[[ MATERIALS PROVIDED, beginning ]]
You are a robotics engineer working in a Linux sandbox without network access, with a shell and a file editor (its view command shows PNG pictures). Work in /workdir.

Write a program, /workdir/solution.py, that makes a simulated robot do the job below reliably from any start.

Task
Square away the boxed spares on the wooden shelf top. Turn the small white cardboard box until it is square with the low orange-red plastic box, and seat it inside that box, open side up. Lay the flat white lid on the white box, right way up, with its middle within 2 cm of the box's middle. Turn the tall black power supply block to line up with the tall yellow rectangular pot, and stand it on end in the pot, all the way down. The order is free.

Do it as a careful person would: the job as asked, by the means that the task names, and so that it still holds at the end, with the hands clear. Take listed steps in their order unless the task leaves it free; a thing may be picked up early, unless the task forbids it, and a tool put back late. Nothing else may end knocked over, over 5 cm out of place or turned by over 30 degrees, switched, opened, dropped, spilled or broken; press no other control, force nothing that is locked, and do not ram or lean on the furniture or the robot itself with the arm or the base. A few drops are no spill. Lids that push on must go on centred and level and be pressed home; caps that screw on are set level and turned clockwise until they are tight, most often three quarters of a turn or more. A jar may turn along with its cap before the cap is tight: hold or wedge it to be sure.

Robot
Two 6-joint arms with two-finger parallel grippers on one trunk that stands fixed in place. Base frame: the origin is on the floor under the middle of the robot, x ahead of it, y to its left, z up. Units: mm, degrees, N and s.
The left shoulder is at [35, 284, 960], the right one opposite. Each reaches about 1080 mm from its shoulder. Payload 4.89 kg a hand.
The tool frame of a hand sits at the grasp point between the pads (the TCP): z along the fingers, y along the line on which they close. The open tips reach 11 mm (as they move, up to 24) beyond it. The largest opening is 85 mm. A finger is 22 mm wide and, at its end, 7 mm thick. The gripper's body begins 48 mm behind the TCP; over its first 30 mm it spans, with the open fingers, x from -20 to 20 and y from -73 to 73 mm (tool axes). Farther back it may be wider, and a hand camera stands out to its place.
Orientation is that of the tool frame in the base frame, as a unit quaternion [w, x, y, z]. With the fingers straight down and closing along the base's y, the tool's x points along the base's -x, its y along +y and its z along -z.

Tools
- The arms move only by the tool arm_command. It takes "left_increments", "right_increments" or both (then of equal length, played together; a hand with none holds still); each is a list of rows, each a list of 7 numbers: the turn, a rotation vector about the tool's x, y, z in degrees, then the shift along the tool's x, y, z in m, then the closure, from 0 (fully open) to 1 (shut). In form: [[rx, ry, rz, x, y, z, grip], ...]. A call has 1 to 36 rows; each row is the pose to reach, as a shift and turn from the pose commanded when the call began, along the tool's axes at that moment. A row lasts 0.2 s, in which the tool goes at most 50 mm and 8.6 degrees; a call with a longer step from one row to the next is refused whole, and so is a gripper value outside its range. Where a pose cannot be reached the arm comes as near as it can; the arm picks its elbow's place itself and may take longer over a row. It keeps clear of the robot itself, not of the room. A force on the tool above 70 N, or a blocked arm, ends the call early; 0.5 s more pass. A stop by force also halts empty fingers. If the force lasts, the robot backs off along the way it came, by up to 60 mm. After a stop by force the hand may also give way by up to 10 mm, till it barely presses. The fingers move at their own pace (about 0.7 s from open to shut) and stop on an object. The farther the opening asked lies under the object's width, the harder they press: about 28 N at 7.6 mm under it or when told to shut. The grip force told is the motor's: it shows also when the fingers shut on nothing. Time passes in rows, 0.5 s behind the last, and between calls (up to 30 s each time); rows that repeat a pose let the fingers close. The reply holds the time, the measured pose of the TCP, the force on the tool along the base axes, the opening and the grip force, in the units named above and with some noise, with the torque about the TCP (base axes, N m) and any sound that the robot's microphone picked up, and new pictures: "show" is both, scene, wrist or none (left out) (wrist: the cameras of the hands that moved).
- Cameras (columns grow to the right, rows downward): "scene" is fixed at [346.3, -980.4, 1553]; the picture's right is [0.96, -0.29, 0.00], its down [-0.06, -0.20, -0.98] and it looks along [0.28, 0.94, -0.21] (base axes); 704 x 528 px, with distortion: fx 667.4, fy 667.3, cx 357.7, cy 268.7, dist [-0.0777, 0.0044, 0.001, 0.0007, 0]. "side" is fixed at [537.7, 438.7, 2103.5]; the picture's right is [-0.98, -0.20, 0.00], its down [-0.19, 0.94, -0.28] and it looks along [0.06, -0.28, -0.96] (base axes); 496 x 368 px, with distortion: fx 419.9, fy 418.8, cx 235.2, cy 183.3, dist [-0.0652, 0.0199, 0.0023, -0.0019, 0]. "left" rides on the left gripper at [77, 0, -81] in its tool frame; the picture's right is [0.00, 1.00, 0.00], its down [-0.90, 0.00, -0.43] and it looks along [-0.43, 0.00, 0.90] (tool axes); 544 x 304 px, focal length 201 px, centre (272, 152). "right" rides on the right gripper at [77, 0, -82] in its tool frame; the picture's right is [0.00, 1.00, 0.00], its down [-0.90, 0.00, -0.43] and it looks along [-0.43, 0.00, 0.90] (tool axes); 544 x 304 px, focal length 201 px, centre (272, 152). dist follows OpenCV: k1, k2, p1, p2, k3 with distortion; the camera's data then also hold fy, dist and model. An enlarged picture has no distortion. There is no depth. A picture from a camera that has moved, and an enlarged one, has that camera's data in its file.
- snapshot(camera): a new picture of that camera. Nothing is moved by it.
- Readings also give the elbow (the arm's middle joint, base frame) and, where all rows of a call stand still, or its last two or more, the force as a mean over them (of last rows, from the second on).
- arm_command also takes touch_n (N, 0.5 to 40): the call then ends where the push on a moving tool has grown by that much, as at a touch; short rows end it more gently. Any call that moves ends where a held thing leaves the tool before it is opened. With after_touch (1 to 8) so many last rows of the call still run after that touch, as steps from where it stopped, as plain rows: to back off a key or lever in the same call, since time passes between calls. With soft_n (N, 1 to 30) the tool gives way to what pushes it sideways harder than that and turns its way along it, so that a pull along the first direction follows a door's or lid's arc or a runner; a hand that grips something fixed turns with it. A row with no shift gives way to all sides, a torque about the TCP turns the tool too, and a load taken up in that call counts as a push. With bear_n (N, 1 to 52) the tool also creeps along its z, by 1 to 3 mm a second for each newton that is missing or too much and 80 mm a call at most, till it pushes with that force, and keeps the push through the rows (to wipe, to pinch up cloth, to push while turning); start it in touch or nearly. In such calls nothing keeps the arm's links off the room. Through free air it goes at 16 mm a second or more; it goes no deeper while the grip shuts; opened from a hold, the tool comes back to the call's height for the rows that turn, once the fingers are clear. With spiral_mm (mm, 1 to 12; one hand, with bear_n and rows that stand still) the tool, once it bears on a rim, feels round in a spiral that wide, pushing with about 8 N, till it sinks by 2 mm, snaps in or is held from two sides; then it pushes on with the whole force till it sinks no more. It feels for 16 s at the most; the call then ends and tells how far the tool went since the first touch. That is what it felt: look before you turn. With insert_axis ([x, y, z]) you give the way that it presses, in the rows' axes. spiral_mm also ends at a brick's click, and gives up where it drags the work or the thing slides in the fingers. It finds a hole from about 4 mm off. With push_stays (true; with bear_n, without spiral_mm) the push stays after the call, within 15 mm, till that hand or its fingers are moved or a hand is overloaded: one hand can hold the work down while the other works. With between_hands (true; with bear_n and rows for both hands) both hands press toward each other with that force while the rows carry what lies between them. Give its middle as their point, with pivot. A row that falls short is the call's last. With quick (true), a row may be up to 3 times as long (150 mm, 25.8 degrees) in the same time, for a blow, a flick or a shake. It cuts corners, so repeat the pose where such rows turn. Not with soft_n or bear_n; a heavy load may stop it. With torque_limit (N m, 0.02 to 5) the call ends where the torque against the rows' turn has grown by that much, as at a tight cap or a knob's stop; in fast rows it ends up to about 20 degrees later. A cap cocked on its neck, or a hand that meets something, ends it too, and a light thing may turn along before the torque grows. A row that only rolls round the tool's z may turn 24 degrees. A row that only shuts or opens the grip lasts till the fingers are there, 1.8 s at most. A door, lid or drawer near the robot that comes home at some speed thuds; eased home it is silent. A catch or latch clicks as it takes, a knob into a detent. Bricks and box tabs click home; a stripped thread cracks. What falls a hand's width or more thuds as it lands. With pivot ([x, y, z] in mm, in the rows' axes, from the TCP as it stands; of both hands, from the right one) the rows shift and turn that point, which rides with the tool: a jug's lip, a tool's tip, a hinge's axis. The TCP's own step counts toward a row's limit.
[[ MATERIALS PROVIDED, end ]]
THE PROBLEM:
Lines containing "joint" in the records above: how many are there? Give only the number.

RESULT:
2